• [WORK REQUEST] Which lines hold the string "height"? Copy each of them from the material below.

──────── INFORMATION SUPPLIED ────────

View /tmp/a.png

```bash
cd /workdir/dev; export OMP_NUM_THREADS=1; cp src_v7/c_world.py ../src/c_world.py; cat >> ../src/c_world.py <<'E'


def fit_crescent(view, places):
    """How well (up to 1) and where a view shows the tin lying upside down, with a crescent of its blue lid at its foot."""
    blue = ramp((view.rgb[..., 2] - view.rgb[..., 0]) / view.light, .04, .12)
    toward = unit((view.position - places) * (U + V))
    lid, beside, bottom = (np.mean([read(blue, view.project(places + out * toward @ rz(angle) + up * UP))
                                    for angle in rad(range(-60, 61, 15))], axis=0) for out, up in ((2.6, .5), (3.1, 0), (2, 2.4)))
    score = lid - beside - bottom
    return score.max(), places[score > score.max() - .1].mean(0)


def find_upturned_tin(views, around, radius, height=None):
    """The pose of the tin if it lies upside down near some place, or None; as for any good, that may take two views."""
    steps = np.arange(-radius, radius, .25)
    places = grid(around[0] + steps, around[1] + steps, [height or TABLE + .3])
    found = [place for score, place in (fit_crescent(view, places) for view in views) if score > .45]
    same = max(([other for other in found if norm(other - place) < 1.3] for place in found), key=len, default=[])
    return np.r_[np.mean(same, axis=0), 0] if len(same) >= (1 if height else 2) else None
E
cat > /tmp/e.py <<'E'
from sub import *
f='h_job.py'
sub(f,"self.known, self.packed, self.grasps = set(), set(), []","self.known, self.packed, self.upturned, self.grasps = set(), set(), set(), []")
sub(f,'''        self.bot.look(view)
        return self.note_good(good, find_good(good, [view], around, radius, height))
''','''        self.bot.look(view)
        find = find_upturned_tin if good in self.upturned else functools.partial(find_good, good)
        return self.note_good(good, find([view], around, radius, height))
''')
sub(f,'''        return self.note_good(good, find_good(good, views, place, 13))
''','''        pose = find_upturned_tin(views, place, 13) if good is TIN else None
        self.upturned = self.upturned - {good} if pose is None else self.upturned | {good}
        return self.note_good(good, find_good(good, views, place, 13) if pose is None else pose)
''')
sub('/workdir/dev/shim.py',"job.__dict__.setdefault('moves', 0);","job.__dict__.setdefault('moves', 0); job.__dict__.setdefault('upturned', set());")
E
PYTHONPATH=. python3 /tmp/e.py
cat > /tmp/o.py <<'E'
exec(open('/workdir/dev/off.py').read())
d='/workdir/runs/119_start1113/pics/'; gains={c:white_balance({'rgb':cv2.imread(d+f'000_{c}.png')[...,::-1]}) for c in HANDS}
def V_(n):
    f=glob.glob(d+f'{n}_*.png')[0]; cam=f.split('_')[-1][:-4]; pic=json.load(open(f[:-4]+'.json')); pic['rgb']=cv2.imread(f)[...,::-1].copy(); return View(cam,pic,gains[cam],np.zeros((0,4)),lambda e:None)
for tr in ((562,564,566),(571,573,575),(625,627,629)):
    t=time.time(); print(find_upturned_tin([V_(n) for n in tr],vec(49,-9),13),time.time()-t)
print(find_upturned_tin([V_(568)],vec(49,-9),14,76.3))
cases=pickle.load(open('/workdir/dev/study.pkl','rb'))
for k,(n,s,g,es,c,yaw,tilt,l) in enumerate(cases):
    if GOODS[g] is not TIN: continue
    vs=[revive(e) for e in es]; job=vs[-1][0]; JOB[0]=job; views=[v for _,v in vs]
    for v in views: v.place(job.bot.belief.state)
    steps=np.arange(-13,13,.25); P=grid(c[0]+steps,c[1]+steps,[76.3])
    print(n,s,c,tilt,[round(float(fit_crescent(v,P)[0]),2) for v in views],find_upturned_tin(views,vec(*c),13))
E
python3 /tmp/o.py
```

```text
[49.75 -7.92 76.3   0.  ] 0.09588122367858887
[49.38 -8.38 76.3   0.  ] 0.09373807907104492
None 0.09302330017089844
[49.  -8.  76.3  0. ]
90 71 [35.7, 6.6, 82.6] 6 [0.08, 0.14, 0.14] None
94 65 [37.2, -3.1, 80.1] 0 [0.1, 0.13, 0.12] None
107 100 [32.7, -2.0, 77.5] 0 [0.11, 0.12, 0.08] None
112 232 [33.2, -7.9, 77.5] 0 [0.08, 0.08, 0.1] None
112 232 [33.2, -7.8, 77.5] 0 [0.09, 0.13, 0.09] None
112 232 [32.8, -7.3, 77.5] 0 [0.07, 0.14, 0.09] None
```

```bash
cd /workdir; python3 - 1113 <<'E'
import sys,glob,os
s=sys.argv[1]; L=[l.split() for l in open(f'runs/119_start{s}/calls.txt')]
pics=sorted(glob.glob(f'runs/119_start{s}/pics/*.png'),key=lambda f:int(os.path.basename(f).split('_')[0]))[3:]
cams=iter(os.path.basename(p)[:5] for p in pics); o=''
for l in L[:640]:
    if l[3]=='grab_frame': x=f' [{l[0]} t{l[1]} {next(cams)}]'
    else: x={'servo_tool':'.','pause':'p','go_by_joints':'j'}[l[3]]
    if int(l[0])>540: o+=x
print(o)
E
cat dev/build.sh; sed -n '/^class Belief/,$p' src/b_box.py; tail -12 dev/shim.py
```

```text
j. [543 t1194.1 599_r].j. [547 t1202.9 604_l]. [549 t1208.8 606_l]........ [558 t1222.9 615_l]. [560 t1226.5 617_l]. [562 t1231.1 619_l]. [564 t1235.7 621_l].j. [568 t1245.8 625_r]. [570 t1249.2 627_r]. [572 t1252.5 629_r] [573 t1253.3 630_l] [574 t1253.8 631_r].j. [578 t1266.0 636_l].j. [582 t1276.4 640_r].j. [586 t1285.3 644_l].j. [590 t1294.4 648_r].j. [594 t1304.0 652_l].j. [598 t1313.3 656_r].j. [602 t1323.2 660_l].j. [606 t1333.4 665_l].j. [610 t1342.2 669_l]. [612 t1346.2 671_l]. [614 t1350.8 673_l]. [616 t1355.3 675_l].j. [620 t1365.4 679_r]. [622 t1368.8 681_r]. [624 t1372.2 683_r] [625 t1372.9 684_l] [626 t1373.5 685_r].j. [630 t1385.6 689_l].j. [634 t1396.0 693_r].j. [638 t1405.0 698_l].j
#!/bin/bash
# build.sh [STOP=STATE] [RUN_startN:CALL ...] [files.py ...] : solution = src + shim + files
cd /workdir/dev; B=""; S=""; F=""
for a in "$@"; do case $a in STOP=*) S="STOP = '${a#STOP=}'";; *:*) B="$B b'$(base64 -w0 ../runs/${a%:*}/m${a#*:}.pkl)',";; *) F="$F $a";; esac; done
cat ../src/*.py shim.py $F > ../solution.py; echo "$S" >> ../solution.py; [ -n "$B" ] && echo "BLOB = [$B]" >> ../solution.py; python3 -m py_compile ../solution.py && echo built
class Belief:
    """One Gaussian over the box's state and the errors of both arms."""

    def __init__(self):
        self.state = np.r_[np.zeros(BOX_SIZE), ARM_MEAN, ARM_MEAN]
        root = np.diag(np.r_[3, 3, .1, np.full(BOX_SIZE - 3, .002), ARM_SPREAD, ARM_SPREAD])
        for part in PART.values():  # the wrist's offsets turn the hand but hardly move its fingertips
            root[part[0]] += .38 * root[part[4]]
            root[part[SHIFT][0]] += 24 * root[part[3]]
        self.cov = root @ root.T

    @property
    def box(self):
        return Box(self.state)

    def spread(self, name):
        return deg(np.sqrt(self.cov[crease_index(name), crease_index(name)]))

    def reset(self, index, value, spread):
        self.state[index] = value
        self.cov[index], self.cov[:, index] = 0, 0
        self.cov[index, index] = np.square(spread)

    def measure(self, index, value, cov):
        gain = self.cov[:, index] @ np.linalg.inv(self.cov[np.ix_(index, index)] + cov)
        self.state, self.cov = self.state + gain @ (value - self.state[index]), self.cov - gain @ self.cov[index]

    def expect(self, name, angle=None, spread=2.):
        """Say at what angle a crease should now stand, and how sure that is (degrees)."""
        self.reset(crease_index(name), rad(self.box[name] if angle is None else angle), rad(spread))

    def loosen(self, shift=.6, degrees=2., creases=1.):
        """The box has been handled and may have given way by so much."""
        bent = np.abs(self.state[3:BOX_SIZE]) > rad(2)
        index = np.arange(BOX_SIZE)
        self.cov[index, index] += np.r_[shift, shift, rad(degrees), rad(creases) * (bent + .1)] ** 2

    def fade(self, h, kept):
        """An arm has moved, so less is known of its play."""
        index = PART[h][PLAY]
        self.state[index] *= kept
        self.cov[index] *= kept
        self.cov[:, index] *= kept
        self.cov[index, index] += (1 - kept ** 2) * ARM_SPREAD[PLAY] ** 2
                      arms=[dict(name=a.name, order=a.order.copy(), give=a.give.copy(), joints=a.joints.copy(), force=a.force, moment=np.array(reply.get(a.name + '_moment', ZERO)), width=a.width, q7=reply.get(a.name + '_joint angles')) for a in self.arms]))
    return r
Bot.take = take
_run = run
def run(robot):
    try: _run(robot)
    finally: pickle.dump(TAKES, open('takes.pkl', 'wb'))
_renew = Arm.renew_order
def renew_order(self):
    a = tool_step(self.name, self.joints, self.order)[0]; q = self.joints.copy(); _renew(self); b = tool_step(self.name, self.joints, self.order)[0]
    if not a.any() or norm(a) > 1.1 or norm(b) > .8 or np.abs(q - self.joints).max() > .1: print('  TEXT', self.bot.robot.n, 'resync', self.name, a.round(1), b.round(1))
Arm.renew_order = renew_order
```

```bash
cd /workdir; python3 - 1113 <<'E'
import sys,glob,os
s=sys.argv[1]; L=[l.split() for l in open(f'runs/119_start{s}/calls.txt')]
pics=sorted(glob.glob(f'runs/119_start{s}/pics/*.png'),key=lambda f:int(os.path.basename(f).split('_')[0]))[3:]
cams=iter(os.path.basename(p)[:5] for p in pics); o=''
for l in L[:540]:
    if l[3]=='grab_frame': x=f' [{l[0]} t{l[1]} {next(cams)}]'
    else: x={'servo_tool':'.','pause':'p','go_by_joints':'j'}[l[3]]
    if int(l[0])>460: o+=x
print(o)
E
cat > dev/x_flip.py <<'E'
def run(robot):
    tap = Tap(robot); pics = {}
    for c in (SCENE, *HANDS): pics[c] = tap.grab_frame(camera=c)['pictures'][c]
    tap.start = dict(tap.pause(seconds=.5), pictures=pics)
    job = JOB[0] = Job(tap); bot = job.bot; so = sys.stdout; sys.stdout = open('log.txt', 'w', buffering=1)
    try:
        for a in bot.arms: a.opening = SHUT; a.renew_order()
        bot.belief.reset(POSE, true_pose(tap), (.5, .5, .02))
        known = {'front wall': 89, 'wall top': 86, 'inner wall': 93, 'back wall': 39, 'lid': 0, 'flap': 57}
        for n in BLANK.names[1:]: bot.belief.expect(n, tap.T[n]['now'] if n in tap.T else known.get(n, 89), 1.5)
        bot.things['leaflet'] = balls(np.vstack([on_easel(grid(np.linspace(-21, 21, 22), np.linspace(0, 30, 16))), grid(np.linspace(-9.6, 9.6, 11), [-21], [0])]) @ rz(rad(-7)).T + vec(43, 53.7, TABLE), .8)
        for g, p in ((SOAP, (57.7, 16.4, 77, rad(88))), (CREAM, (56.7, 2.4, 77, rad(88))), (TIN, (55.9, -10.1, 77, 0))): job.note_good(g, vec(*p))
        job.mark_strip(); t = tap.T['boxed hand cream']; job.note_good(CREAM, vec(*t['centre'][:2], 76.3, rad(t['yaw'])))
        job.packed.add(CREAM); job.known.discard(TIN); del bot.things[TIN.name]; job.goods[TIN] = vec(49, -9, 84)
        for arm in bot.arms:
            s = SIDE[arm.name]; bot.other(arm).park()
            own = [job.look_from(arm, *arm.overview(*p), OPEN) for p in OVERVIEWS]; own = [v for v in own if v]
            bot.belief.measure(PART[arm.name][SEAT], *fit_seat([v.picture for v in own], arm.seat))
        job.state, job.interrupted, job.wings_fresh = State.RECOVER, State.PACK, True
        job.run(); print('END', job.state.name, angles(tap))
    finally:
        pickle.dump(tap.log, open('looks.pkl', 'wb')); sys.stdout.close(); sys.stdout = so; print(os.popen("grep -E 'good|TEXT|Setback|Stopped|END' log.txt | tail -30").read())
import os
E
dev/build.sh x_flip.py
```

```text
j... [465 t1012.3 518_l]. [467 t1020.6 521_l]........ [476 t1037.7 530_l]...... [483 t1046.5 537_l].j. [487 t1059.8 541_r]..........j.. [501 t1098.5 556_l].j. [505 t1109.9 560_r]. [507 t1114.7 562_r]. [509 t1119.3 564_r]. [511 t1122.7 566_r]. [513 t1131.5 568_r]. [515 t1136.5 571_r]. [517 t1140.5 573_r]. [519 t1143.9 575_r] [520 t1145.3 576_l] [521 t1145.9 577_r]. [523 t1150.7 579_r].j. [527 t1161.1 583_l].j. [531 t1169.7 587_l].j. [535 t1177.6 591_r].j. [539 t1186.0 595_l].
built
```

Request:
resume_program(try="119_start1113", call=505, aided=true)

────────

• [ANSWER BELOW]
def find_upturned_tin(views, around, radius, height=None):
    places = grid(around[0] + steps, around[1] + steps, [height or TABLE + .3])
    return np.r_[np.mean(same, axis=0), 0] if len(same) >= (1 if height else 2) else None
        return self.note_good(good, find_good(good, [view], around, radius, height))
        return self.note_good(good, find([view], around, radius, height))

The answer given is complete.